Garrett Graff Suicide Bluesky: A Superpower Paralyzed by Fear

Garrett Graff Suicide Bluesky:- Journalist Garrett Graff’s words capture a feeling many Americans struggle to articulate: the sense that the United States is witnessing a self-inflicted crisis on a historic scale.

It feels as if a superpower is unraveling not because of invasion or collapse from without, but because of paralysis and fear within its own governing institutions. America is not being defeated by an external enemy; it is being weakened by inaction, cowardice, and a refusal to confront obvious danger.

This moment is not about Democrat versus Republican. Framing it that way only deepens the damage. What we are seeing transcends party labels. Trump and the officials who enable him do not represent traditional conservatism, constitutional restraint, or responsible governance.

Many Americans would accept an ordinary Republican, or an ordinary Democrat, over the chaos and recklessness that now dominates the national stage. This is not ideology—it is survival.

The presidency was never meant to be a throne. It is not divine, monarchical, or above accountability. It is a civil service role, defined clearly by the Constitution and limited by law.

Congress was given both the power and the responsibility to act when the executive threatens the nation’s stability or democratic foundations. That mandate exists precisely for moments like this.
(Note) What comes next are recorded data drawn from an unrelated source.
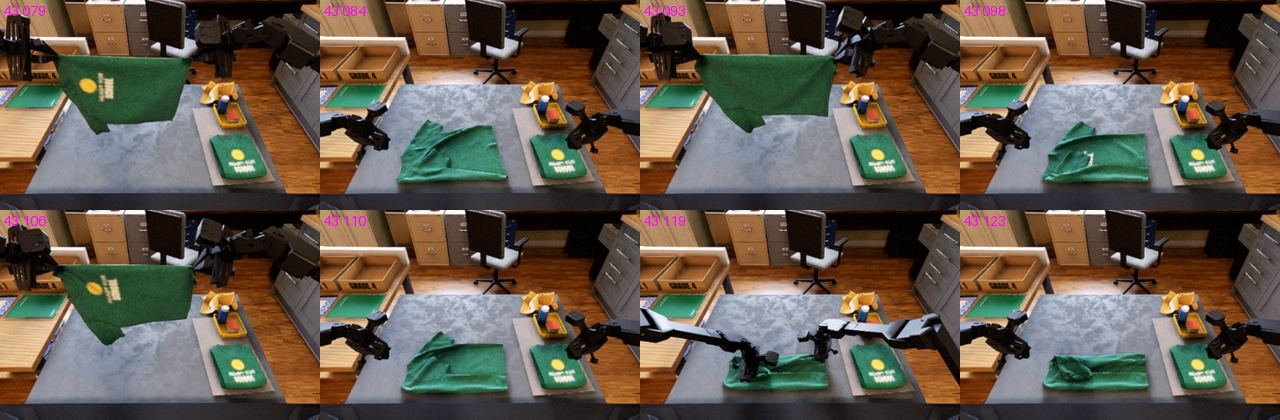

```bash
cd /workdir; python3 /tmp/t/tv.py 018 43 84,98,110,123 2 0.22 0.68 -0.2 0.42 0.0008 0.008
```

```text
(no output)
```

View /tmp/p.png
Perhaps Congress is frozen because this level of crisis feels unthinkable. No one wants to be remembered as the person who triggered such a consequential intervention. But history does not forgive inaction.

For the sake of democracy, freedom, and the people who will bear the consequences, Congress must remember its duty: to represent the will and welfare of the people, and to stop the madness before it is too late.